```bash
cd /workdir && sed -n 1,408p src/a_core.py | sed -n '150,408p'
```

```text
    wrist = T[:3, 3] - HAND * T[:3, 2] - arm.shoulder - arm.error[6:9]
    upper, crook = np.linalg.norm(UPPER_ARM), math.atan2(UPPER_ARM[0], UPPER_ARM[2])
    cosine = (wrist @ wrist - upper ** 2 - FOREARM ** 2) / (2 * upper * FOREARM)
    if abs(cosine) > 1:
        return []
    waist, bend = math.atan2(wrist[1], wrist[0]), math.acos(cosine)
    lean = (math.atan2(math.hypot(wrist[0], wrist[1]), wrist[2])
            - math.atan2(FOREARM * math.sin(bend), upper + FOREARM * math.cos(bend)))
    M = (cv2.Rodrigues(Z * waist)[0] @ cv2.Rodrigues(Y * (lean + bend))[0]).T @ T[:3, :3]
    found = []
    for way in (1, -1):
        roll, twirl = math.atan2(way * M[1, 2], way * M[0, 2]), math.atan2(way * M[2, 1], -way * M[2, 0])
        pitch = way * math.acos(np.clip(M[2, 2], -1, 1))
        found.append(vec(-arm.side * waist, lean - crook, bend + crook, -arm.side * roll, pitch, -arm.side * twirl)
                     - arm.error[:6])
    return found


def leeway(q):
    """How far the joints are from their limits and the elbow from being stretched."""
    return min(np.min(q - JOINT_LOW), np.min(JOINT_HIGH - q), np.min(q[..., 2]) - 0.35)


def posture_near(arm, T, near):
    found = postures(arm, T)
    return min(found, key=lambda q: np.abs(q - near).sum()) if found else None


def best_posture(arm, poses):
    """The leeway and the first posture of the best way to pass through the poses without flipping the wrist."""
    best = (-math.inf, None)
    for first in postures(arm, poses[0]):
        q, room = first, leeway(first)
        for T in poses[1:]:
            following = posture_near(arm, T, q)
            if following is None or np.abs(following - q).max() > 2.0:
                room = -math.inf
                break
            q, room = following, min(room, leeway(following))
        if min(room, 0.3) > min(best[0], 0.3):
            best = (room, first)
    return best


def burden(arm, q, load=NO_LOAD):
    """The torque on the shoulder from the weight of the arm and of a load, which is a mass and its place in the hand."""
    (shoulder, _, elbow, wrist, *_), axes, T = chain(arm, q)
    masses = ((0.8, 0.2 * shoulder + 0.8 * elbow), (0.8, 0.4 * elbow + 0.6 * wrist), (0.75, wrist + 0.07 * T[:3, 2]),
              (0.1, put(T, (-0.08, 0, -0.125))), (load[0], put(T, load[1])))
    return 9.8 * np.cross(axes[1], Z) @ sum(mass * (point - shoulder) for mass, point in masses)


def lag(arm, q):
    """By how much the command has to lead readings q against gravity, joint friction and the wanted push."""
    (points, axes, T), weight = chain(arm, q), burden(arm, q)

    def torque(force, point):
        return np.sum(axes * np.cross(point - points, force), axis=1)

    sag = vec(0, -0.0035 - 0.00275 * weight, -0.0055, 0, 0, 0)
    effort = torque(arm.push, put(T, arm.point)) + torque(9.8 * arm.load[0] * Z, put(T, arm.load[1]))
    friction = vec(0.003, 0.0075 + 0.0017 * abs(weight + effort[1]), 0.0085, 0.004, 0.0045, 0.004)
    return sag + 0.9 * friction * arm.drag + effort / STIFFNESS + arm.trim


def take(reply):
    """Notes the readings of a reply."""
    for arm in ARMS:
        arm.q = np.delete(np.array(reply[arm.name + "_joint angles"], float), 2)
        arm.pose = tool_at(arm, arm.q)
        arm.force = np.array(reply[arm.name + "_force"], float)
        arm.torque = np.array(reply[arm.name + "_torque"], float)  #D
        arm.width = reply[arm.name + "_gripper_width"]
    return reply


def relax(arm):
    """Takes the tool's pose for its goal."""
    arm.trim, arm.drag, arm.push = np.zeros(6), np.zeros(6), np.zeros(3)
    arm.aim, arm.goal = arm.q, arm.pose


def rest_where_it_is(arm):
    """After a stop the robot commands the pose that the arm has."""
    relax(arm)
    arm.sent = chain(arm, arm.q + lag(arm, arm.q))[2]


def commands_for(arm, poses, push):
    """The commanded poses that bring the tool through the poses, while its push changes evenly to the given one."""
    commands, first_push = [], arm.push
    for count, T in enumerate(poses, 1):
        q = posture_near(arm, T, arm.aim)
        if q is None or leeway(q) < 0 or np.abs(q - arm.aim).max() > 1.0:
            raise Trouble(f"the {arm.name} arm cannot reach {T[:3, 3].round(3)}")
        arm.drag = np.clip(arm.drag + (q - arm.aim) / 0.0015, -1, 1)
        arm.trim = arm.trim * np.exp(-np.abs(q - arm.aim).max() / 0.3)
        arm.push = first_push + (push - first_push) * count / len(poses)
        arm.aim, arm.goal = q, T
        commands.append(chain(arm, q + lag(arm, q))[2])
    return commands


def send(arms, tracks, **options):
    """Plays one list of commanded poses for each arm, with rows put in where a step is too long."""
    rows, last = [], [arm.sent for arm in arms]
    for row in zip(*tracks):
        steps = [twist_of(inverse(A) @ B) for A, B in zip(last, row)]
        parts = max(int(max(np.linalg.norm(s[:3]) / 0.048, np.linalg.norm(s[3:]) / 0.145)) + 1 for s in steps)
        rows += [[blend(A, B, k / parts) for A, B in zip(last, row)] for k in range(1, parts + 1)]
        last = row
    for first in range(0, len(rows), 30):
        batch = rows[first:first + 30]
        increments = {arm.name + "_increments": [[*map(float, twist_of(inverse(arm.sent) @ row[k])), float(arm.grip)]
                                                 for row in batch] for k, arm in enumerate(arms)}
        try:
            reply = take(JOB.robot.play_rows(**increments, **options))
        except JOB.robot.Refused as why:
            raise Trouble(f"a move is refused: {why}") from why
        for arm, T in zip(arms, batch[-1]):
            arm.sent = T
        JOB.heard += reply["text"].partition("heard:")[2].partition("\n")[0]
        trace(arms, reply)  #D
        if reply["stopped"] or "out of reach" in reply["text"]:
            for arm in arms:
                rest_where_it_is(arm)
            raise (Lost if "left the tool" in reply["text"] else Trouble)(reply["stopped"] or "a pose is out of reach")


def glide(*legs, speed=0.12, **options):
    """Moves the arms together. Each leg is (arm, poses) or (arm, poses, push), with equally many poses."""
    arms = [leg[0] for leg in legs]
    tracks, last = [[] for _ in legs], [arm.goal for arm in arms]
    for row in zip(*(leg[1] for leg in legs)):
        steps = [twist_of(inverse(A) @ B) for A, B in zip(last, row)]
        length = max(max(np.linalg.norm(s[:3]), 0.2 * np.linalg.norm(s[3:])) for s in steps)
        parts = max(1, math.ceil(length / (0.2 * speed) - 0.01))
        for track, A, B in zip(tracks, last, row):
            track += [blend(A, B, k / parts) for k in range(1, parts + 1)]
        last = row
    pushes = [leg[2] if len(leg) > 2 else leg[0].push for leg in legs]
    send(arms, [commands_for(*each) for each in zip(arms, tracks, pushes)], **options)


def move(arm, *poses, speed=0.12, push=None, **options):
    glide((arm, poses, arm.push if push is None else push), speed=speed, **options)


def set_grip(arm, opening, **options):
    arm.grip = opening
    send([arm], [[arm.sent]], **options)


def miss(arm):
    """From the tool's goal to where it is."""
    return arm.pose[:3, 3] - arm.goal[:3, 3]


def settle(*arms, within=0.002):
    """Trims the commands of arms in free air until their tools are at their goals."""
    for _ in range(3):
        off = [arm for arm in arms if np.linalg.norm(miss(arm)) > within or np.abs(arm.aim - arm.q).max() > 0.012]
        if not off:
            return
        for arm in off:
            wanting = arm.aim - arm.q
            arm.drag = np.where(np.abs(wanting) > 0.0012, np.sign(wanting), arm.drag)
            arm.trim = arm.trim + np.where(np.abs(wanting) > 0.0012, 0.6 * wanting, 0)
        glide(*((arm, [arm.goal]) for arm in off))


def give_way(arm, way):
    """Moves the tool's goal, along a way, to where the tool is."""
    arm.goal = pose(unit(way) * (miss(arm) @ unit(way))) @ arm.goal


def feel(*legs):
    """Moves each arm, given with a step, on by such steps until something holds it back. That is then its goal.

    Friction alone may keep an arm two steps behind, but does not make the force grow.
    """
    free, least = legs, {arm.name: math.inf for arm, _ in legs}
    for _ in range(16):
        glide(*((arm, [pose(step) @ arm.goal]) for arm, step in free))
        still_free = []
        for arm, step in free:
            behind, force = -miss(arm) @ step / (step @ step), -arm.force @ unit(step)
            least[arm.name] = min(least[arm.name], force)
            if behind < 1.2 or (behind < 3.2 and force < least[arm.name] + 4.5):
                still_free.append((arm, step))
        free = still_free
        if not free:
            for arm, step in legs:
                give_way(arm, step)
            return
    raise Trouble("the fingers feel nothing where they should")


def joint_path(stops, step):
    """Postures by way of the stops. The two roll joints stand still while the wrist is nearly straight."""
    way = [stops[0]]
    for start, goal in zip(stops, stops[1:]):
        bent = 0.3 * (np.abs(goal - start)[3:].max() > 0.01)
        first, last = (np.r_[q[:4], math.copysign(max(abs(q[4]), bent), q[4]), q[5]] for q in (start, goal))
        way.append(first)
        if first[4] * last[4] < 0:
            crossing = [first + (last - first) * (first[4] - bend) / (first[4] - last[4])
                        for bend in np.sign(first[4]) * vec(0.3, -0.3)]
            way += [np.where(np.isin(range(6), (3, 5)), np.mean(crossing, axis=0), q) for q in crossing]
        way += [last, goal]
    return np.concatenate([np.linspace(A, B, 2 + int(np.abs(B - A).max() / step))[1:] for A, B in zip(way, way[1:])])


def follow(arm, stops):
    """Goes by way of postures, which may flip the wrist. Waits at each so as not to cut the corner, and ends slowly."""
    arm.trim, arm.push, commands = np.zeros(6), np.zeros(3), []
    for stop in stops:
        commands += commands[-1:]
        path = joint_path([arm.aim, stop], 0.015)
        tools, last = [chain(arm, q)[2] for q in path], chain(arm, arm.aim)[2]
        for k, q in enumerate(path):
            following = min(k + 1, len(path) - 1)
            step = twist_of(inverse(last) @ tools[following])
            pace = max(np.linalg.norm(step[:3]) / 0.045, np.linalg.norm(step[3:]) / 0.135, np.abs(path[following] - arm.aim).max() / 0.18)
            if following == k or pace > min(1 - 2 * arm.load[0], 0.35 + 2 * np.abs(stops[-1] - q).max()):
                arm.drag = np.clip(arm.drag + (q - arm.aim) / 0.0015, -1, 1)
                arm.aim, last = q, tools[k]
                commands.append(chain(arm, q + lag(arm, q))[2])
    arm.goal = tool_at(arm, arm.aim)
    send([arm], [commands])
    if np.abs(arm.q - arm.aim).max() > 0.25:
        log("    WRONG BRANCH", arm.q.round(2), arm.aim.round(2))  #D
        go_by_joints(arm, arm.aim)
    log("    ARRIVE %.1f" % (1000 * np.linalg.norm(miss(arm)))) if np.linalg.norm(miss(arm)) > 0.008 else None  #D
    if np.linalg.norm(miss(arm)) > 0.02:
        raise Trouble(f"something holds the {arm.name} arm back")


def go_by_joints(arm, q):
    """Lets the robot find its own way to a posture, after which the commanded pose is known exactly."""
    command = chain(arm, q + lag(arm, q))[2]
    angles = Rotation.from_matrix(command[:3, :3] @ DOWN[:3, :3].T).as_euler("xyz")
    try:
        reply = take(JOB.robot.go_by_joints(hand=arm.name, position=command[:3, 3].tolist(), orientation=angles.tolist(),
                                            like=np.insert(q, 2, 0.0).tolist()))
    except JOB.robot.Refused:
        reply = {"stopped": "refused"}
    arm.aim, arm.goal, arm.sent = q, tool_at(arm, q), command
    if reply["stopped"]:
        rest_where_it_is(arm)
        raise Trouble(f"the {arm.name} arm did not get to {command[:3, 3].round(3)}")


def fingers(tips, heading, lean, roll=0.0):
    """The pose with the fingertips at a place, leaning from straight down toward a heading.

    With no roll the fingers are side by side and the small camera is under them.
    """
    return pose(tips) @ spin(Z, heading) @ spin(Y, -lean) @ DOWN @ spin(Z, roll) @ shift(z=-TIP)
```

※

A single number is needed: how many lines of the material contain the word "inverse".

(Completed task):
4